We have our last question from Mr. Damien Conover from Morningstar. Damien Conover - Morningstar: Just a product specific question on Taxotere in the emerging markets. It looks like sales were down about 30% in the quarter. I think, traditionally as we look at some of these products entering the latter parts of their lifecycle in emerging markets, we kind of expect a little bit longer of a tail. Just I was wondering, if there is anything specific going on with Taxotere in the emerging markets?
Now once again, you have seen the affect of Turkey, but besides there is nothing to report. We have a similar situation inside and outside. But once again, we had a price cut in Turkey, which additionally damaged the performance of some products.

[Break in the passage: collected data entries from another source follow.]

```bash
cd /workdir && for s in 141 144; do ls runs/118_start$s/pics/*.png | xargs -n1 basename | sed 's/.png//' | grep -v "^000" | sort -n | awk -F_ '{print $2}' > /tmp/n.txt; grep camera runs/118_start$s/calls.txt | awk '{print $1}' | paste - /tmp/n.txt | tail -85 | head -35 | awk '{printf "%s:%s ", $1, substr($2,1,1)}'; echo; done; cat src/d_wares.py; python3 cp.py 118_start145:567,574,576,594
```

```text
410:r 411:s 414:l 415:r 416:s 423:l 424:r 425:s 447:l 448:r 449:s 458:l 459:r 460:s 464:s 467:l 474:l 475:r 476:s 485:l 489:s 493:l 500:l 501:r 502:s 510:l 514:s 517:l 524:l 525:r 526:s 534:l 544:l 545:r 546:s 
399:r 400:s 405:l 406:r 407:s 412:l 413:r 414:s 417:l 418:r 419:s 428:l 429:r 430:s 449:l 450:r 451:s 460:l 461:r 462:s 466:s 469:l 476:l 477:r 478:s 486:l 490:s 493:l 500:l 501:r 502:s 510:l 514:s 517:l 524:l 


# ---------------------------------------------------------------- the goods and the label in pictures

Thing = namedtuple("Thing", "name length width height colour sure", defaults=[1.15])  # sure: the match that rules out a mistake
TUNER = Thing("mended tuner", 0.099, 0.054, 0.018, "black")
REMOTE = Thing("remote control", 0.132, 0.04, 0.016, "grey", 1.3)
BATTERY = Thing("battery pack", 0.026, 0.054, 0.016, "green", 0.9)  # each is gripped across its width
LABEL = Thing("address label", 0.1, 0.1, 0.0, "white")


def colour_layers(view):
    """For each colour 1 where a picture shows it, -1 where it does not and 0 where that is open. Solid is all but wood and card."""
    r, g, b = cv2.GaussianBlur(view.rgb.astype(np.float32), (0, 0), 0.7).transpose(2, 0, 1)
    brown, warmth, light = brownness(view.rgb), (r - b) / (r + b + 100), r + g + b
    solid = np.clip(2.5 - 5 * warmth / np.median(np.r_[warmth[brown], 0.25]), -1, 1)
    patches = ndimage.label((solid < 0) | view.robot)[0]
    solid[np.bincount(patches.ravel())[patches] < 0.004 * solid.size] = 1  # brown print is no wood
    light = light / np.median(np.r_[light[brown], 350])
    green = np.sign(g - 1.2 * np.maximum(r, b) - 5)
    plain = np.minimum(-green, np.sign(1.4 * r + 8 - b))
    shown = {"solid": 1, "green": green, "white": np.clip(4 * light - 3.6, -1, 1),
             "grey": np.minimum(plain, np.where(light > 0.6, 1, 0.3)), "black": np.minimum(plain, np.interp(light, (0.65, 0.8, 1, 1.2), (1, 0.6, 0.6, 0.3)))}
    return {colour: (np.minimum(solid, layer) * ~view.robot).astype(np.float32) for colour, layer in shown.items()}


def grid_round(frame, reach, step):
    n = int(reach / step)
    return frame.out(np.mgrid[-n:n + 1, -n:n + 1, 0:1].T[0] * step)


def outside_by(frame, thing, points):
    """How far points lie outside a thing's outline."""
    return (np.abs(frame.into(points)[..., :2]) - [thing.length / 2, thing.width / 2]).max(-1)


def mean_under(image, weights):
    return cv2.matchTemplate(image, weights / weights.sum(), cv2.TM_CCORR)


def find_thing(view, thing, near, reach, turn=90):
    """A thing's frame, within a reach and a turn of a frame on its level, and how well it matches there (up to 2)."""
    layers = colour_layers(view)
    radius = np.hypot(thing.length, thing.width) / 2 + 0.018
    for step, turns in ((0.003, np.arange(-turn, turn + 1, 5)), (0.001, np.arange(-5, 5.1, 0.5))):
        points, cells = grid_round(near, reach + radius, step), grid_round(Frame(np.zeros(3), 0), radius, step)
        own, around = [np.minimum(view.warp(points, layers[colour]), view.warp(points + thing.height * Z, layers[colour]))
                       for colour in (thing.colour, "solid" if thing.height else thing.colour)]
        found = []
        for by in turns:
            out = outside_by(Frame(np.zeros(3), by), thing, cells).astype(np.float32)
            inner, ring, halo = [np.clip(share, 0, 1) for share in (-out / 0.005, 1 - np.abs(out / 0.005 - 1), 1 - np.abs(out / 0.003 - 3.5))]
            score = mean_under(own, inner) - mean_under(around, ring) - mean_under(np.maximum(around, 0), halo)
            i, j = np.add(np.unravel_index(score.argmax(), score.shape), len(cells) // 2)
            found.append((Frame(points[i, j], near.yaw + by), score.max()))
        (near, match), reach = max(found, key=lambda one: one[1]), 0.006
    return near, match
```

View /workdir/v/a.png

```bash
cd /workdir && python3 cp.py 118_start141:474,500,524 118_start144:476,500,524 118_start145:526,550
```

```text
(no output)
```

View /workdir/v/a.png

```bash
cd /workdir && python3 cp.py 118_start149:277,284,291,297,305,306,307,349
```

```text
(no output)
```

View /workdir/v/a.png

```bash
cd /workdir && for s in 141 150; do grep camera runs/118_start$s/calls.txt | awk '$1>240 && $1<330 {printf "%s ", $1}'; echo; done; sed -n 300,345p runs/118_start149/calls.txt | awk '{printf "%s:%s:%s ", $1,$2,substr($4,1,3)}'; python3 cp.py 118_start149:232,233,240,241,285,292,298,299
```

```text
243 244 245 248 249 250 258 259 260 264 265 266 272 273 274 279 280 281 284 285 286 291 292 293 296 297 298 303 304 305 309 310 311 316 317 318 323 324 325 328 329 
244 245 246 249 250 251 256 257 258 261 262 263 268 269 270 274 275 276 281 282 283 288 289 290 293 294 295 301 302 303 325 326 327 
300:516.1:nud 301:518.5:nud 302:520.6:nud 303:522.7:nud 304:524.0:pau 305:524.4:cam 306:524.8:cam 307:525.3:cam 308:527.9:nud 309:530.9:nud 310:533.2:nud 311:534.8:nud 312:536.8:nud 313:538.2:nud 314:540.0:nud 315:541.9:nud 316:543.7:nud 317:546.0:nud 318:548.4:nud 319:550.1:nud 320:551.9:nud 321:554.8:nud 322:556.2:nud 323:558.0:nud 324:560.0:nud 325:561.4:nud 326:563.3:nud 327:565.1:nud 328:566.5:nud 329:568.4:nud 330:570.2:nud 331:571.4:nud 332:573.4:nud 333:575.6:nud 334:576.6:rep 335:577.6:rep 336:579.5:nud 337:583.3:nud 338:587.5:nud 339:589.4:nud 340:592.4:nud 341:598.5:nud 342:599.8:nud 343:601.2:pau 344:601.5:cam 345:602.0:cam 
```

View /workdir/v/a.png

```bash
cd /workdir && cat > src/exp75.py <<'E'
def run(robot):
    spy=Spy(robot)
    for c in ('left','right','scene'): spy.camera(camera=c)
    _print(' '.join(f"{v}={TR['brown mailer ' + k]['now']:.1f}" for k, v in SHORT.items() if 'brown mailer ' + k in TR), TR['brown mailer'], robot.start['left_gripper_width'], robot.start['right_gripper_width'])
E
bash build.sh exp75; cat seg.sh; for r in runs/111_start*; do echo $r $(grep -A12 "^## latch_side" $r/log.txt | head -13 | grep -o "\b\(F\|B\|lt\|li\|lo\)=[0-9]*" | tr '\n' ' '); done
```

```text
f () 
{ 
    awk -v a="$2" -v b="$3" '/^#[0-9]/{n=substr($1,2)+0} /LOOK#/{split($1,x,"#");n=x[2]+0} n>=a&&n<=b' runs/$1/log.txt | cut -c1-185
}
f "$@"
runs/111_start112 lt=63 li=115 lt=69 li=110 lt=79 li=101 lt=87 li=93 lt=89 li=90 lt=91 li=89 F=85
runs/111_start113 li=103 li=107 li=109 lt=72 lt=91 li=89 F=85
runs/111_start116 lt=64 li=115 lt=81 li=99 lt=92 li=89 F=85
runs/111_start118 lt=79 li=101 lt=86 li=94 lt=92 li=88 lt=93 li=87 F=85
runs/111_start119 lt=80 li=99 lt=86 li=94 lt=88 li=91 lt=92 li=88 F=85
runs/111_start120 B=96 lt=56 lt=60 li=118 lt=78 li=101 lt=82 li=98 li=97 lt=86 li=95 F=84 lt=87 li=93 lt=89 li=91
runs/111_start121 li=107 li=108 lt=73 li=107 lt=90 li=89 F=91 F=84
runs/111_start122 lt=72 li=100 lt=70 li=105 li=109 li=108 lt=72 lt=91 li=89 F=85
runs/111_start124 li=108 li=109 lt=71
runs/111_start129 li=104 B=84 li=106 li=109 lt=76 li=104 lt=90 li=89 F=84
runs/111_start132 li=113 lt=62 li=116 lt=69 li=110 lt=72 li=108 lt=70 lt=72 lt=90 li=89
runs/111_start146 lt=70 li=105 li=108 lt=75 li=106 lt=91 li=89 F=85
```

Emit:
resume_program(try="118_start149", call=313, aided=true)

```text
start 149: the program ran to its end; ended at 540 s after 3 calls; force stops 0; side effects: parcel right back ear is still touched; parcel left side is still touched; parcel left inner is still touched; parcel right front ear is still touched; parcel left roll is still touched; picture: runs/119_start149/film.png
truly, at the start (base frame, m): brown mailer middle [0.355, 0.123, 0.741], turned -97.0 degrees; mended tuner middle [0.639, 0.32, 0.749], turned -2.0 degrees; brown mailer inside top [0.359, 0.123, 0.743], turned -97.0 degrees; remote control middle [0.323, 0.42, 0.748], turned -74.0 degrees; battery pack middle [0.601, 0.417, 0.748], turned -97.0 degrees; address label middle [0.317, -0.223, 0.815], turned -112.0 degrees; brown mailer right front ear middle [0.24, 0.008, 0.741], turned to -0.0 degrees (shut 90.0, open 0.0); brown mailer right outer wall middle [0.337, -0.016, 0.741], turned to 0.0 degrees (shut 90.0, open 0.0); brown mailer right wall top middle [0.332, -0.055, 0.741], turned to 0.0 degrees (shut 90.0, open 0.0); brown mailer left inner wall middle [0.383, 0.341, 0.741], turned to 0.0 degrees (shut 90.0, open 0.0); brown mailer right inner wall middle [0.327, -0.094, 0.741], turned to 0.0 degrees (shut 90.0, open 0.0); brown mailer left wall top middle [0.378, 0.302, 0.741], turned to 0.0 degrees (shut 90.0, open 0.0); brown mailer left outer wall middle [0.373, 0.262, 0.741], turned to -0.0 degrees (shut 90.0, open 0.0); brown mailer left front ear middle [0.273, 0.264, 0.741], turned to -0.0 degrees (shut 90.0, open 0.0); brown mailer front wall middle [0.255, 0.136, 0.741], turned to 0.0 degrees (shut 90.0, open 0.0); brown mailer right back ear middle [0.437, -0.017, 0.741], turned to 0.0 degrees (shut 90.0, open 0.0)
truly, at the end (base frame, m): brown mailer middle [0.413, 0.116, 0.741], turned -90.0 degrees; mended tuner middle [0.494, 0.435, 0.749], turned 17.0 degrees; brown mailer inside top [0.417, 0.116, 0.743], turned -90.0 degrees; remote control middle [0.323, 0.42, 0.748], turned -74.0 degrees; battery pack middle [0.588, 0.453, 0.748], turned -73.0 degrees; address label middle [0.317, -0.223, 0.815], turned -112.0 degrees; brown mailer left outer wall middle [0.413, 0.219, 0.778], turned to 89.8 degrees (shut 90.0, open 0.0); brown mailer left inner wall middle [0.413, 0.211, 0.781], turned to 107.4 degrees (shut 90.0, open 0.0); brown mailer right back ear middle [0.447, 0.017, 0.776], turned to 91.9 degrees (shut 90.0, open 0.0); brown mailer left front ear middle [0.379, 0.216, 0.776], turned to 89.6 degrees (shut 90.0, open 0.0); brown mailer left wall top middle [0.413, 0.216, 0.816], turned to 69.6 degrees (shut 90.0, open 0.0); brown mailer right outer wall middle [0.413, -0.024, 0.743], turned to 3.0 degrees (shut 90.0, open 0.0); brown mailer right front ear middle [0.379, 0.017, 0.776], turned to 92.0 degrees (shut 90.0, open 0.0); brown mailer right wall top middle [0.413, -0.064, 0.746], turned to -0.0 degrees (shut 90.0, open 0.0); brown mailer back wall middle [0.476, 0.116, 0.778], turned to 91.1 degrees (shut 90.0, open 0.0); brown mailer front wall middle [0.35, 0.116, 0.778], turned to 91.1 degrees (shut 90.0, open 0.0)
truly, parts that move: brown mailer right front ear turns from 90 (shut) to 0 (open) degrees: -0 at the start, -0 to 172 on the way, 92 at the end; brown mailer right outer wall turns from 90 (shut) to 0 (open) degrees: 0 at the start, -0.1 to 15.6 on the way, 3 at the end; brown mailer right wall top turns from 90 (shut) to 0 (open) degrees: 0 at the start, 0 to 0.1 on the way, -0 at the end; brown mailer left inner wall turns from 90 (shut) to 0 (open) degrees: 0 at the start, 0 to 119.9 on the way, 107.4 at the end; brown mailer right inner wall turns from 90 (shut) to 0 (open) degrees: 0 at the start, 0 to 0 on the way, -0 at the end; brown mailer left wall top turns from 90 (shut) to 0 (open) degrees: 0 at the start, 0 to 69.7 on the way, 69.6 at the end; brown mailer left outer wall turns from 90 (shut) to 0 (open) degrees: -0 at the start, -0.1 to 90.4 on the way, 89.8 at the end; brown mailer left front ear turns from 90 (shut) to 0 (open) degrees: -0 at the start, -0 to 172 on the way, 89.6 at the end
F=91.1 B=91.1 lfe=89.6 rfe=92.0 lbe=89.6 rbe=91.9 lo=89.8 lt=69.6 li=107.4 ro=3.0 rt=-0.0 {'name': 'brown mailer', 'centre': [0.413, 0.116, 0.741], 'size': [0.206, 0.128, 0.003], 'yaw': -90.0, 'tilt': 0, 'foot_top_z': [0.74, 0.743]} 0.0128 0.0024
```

All right, so I think it's time to wrap up. In our view a solid quarter obviously a busy quarter. We've been busy integrating not only Genzyme, but also Merial, because Merial is now a wholly-owned company. And I think we've spend a good amount of time thinking about how to integrate both and we now move really over the coming quarters into execution mode. Clearly driving the synergies out of our businesses, making sure that we can now drive a lot of the revenue synergies, which we really don't quantify at the moment. But it's pretty clear on businesses like Renal and in particular Biosurgery that there can be a significant benefit from having Sanofi sales reps behind that. In terms of guidance, I think we've overcome a number of things. And there is an increased guidance, because we are more positive on our outlook, but as always, we continue to drive the businesses as hard as we can. A number of things I think will come back on the 6th of September, as you know, we're doing an investor seminar. We'll be able to deeper dive into each of these different businesses, have a look at some of the medium-term outlook for those businesses. So we'll certainly look forward to seeing all of you there. And let's says, in the meantime we continue to march trough the cliff, getting it further and further behind us. And we are driving our growth platforms. And I think I am personally extremely excited about the opportunities that both Merial and Genzyme present for the business. And also I'll just come back and say, look for a company where everybody thinks there's no pipeline, having six NMEs to file over the next nine months, is something I don't think I've ever seen in my career before. So I think that provides a very positive outlook for where our R&D could go in the future as well. So thanks everybody for listening. And hopefully we'll see many of you on 6th of September. Thank you.
Ladies and gentlemen this concludes the conference call. Thank you all for your participation. You may now disconnect.